In Breakfast, which was developed for Polish television, the “Plucińska moment” occurs at a breakfast table where a man and woman hardly notice one another – until a fierce wind brings about their unexpected proximity. Black-outlined figures are set against a background of sunflower-yellow modelling clay which, during the course of the film brings window frames, pieces of furniture, a newspaper and kitchen utensils into existence. The everyday marital scene that Plucińska creates culminates in affection. The film was conferred with the Renzo Kinoshita Prize at Hiroshima International Animation Festival in 2008 – for its magical use of animation in the observation of a life moment.
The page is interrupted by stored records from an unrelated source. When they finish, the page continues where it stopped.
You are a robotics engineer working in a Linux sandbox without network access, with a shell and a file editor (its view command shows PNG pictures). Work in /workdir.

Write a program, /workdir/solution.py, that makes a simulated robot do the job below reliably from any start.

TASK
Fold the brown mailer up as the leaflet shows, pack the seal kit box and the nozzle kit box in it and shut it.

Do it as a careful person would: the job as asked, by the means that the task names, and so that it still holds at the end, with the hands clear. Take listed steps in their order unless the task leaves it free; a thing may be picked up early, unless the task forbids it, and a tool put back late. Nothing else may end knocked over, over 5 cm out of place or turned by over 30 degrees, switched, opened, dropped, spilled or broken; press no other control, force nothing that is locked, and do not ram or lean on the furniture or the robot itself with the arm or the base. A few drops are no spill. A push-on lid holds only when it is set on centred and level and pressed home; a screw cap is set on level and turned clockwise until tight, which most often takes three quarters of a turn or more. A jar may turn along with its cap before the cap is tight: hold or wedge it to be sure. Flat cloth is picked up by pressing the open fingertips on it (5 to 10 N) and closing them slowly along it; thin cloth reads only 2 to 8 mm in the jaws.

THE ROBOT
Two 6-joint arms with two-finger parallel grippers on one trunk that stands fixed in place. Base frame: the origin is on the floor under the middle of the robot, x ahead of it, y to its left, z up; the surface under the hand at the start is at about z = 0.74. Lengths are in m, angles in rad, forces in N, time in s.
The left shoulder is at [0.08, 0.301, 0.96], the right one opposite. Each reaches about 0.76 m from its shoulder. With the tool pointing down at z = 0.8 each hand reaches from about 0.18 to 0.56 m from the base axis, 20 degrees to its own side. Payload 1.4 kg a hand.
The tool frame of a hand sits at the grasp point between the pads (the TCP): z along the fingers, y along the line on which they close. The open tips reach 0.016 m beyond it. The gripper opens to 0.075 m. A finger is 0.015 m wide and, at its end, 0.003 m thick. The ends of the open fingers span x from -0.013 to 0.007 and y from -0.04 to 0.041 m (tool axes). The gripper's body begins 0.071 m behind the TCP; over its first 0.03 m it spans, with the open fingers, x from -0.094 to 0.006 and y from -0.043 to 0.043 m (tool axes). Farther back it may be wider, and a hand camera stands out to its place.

Similarly, in Afternoon, a surprising break of routine also leads to a couple’s shared moment of happiness – whereby the occurrence in this case proceeds to the realm of the fantastic, owing to the playfully experimental way in which Plucińska messes with the characters’ black outlines.

 

Two further films characterised by poetically-fantastic twists include Marathon and 7 More Minutes (both from the year 2008). The first is the result of a directing collaboration with the Slovenian filmmaker Špela Čadež. The screenplay, written by Plucińska and Justyna Celeda, describes a marathon race in a small town that becomes considerably disrupted by the sudden emergence of thick fog and powerful wind, causing the runners to become completely disoriented. As in the films Jam Session, 7 More Minutes and Sexy Laundry, the characters are hardly designed with ideals of beauty in mind. Here, the fantastic is expressed in the participants’ state of uncertainty. In 7 More Minutes, also written in collaboration with Celeda, a place is created that can be interpreted as a passage to the afterworld: After a train crash, four people find themselves on an idyllic beach. They gradually begin to undress before they enter the sea and eventually disappear.

 

Plucińska’s work is proof that claymation films are able to adequately tackle complex themes such as love and isolation, search of identity and coming of age, or even sickness and death – and that the transferral of subject matter, from the field of literature for example, can become a thoroughly enriching experience. For her longest project to date, the multi award-winning, twenty-five-minute Esterhazy (2009) – Plucińska and Anna Jadowska adapted the eponymous classic children’s book by Irene Dische and Hans Magnus Enzensberger. The adventures of a young hare from a noble family who travels from Vienna to Berlin in 1989 in order to find a spouse, are intertwined with the historical event of the Fall of the Wall, which in this way, can be observed from an entirely new perspective. With Josette und ihr Papa (2010), Plucińska and a small team realised their adaptation of the Eugène Ionesco story of the same name. The absurdity that the French-Romanian author exudes in his writing finds expression in the film version’s distorted sets and colourful chaos, in which a girl’s domestic search for her father takes place. Darling (2013) – another screenplay collaboration with Justyna Celeda – was inspired by Maria Wojtyszko’s theatre play, Uterus. Plucińska’s imagery dives deep into the intellectual world of the main protagonist, who suffers from memory loss and therefore feels like a prisoner in her own home. In the film, Plucińska uses her technique to illustrate how the illness brings about the disintegration of everything one loves. In the cinematographic theatre adaptation Sexy Laundry, modelling clay proves to be an effective method to intensify the tragicomedy and absurdity of the erotic chamber play. Once more, Plucińska allows a married couple to rediscover their feelings for one another – whilst behaving a little “indecently” in a hotel room. As with all of her films, Plucińska again succeeds at creating an engaging little cosmos, full of attention to detail and thereby leaving “ClayTraces” in our hearts.